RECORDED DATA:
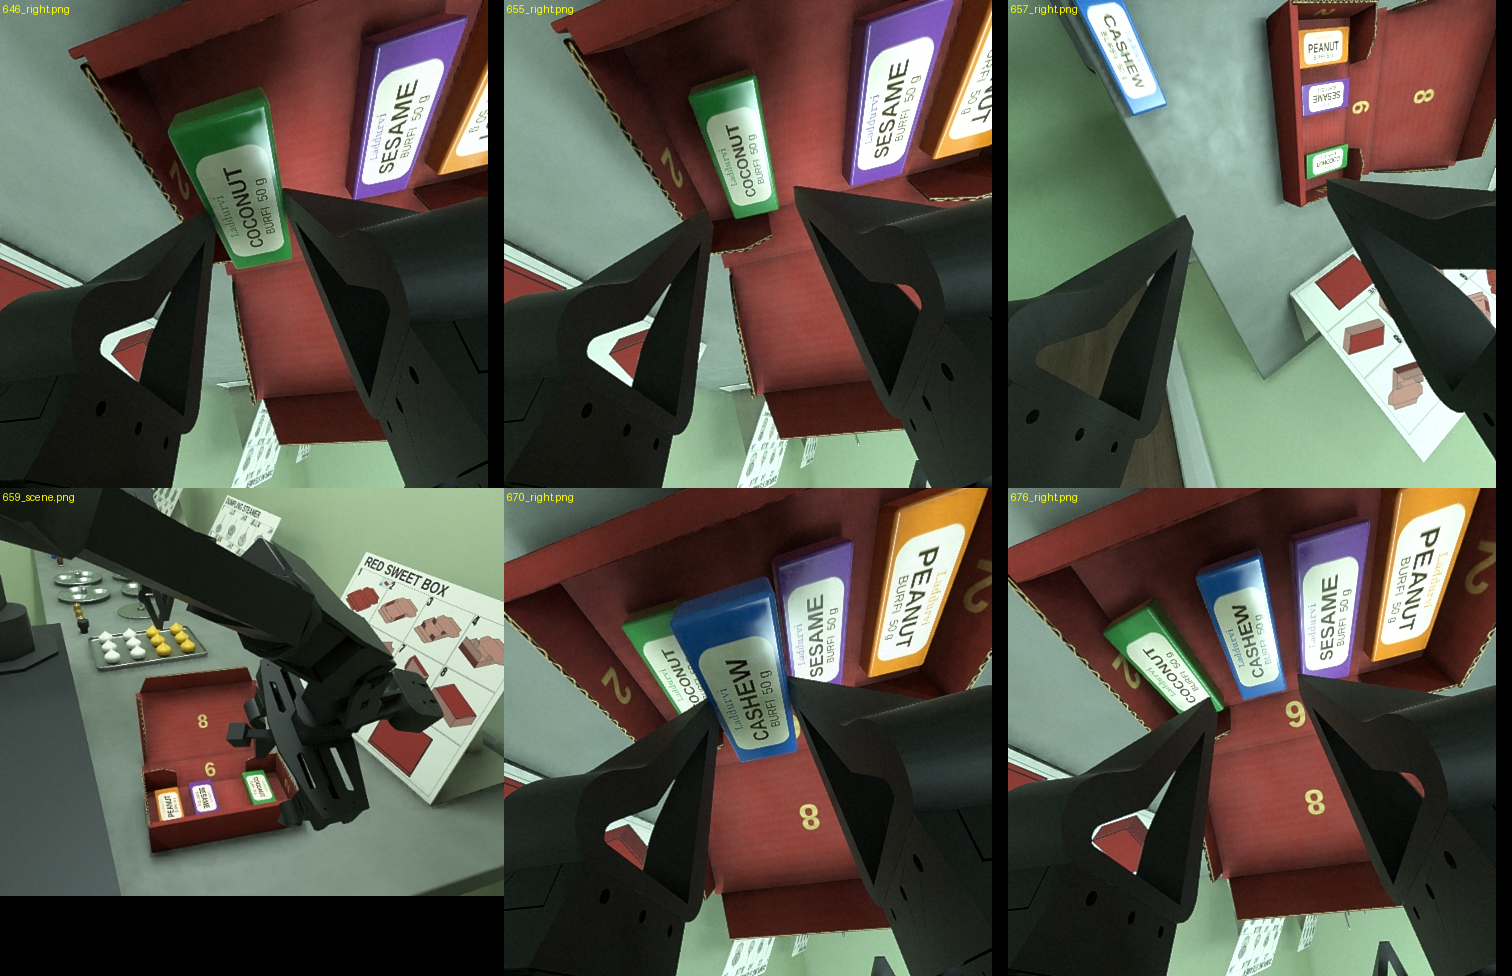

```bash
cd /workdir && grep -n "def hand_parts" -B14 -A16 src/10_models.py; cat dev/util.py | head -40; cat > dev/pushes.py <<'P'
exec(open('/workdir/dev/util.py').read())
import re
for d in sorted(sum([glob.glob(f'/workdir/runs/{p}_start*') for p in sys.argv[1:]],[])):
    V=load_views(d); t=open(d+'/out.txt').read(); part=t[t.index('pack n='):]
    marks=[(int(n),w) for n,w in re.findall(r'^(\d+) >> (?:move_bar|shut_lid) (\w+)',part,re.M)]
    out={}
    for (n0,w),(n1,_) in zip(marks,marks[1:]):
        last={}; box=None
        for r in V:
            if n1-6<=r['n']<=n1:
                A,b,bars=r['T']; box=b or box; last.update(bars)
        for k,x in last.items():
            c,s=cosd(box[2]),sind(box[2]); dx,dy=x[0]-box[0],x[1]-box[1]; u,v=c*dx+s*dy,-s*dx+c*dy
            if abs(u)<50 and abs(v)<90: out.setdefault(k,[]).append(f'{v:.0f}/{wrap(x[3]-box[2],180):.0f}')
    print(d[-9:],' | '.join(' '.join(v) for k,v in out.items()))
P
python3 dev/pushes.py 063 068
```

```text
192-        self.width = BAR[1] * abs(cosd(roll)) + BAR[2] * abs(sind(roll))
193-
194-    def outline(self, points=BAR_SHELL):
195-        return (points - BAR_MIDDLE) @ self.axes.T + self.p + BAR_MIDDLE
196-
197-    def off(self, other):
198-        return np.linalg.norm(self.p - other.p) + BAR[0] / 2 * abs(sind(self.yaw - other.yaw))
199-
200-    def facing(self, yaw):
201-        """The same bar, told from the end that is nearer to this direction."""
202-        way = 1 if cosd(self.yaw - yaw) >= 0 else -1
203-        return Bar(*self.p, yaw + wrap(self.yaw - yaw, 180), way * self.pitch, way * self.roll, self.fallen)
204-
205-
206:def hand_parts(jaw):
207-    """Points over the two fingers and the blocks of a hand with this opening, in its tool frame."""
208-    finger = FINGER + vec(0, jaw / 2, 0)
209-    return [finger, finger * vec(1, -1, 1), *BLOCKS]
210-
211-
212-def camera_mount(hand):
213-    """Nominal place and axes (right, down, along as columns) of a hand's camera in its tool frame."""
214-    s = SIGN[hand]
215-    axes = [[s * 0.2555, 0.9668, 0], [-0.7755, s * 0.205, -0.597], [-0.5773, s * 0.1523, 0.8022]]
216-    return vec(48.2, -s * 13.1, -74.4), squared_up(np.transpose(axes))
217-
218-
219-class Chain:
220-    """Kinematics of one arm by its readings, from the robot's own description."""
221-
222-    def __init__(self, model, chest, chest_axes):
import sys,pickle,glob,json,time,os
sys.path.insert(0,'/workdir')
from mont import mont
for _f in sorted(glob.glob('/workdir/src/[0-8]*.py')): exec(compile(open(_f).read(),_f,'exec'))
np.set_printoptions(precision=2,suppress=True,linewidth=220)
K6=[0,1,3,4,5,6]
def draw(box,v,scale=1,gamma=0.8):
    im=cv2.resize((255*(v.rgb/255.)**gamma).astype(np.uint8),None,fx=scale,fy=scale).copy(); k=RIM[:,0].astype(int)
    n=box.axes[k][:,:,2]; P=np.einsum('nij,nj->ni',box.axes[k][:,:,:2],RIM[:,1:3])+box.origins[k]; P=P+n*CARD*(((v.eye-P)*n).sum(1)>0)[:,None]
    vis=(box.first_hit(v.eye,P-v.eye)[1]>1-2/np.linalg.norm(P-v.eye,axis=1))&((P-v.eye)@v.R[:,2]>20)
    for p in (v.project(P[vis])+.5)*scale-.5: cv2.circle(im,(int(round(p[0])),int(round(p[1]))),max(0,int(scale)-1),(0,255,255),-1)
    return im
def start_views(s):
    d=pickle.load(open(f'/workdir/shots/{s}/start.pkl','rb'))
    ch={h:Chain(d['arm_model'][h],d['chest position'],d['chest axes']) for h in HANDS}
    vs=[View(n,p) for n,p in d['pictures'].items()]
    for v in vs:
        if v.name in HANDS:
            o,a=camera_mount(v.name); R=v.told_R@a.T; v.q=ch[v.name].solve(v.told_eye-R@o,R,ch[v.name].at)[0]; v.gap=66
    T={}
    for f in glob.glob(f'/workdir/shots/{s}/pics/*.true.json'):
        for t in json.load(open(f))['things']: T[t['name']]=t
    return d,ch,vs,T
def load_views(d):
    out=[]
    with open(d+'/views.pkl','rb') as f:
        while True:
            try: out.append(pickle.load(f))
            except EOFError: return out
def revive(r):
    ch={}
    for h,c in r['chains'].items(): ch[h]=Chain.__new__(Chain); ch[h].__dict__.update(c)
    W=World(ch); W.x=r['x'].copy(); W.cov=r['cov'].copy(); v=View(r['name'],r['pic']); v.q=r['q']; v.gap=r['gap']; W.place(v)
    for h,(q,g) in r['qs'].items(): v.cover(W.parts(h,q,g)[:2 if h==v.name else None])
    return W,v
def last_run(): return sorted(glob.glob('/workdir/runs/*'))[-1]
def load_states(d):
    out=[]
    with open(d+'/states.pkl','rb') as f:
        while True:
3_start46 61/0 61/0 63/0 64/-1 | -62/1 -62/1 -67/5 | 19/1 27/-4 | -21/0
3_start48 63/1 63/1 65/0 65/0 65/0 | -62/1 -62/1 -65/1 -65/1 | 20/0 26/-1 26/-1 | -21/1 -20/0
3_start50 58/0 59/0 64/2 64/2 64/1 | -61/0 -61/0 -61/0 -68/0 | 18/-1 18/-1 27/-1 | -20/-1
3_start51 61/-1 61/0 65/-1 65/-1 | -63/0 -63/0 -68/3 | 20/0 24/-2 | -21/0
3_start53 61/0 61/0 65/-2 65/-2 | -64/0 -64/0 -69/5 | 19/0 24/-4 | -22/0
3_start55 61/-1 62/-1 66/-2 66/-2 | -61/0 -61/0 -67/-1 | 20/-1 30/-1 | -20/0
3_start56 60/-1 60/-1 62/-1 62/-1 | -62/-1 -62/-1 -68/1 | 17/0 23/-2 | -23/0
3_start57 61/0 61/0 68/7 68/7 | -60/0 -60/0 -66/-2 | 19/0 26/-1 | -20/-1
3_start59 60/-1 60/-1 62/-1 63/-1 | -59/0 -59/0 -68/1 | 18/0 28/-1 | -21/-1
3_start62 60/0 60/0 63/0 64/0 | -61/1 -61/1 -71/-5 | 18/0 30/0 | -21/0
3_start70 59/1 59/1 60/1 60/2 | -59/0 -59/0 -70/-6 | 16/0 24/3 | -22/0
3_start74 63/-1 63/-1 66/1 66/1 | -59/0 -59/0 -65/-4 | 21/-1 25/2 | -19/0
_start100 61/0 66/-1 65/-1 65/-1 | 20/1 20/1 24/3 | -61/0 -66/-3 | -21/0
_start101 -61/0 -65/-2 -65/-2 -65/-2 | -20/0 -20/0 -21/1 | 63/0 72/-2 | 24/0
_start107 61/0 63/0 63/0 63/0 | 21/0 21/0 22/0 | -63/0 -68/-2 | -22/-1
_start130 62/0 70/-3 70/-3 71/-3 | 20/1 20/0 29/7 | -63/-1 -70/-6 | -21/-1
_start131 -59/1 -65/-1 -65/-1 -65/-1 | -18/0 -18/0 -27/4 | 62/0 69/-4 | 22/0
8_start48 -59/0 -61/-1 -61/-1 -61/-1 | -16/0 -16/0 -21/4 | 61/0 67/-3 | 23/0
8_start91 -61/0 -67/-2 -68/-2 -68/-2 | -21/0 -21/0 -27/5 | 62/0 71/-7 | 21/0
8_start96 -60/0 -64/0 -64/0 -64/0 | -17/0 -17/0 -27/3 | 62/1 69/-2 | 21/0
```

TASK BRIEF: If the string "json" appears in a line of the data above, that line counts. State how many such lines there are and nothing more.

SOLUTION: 3